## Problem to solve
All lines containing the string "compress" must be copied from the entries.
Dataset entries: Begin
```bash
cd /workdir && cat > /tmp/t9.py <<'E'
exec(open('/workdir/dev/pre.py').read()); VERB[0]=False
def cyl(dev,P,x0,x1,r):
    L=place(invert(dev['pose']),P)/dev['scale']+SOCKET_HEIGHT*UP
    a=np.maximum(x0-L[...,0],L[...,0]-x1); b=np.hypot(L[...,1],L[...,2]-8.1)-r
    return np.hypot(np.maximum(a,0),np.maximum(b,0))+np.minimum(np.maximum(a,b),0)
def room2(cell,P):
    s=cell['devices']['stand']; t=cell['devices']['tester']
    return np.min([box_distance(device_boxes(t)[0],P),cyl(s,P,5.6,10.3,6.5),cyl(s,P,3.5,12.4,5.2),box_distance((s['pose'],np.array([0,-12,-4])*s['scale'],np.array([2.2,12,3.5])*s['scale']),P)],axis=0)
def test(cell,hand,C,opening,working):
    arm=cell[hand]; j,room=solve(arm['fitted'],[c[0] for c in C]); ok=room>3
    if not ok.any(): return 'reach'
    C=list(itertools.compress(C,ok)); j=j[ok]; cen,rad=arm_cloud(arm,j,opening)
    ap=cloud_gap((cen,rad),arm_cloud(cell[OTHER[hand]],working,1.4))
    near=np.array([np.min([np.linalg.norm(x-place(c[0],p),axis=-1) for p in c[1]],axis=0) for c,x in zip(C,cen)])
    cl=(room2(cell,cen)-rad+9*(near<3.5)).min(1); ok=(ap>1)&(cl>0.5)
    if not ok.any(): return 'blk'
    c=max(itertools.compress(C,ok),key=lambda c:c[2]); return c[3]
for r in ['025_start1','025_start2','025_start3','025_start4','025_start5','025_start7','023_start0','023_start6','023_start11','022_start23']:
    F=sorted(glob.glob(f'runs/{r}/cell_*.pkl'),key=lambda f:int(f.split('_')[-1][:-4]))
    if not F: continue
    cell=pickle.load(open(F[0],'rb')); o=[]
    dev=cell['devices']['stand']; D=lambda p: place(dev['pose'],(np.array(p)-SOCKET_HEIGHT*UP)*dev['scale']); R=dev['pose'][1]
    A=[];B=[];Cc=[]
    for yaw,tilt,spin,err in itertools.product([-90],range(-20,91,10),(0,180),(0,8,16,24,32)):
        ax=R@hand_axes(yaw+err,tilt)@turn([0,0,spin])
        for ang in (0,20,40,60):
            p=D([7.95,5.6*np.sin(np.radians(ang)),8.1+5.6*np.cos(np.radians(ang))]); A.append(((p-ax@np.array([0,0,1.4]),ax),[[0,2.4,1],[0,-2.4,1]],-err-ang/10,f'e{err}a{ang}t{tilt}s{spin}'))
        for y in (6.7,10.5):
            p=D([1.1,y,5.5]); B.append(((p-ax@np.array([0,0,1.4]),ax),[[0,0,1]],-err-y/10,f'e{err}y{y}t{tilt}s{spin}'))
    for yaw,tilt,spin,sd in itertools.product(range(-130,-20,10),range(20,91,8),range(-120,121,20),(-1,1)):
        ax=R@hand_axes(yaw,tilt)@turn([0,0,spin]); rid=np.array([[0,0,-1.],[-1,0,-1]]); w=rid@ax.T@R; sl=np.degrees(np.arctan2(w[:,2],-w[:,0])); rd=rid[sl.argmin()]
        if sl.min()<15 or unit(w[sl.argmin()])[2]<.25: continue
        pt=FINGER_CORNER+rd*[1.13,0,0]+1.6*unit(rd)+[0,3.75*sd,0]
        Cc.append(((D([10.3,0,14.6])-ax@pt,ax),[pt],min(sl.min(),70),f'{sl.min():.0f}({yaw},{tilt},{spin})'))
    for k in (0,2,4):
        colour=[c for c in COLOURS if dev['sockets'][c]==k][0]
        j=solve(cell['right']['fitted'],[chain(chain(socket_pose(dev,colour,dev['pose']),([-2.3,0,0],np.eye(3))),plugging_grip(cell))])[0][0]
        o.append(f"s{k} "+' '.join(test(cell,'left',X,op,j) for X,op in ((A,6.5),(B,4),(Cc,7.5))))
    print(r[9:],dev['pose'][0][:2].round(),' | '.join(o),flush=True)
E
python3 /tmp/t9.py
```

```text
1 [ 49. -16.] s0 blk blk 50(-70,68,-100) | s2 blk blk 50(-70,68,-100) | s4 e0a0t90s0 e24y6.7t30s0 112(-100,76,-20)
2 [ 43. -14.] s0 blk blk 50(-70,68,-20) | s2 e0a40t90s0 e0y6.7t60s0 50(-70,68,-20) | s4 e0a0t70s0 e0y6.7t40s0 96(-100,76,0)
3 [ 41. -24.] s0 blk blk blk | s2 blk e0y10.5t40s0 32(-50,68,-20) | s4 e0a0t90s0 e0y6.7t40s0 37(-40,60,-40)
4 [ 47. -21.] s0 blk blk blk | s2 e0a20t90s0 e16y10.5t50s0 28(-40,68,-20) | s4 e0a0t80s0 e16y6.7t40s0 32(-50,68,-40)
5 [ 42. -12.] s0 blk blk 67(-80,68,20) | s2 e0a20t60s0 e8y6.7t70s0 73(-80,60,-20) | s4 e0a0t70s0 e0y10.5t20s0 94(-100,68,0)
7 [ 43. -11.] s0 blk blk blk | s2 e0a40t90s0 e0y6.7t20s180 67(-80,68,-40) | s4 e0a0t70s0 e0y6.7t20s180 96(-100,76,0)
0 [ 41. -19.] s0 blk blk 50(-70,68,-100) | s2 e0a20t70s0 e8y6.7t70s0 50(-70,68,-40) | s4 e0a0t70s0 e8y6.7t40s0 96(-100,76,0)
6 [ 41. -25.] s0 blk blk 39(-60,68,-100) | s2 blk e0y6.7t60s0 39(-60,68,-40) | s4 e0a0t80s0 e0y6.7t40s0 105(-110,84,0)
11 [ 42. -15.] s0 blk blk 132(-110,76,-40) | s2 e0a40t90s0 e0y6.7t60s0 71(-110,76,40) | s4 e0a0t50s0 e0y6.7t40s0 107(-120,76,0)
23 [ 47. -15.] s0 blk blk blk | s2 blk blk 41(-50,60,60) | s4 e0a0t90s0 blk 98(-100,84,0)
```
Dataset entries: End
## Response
    C=list(itertools.compress(C,ok)); j=j[ok]; cen,rad=arm_cloud(arm,j,opening)
    c=max(itertools.compress(C,ok),key=lambda c:c[2]); return c[3]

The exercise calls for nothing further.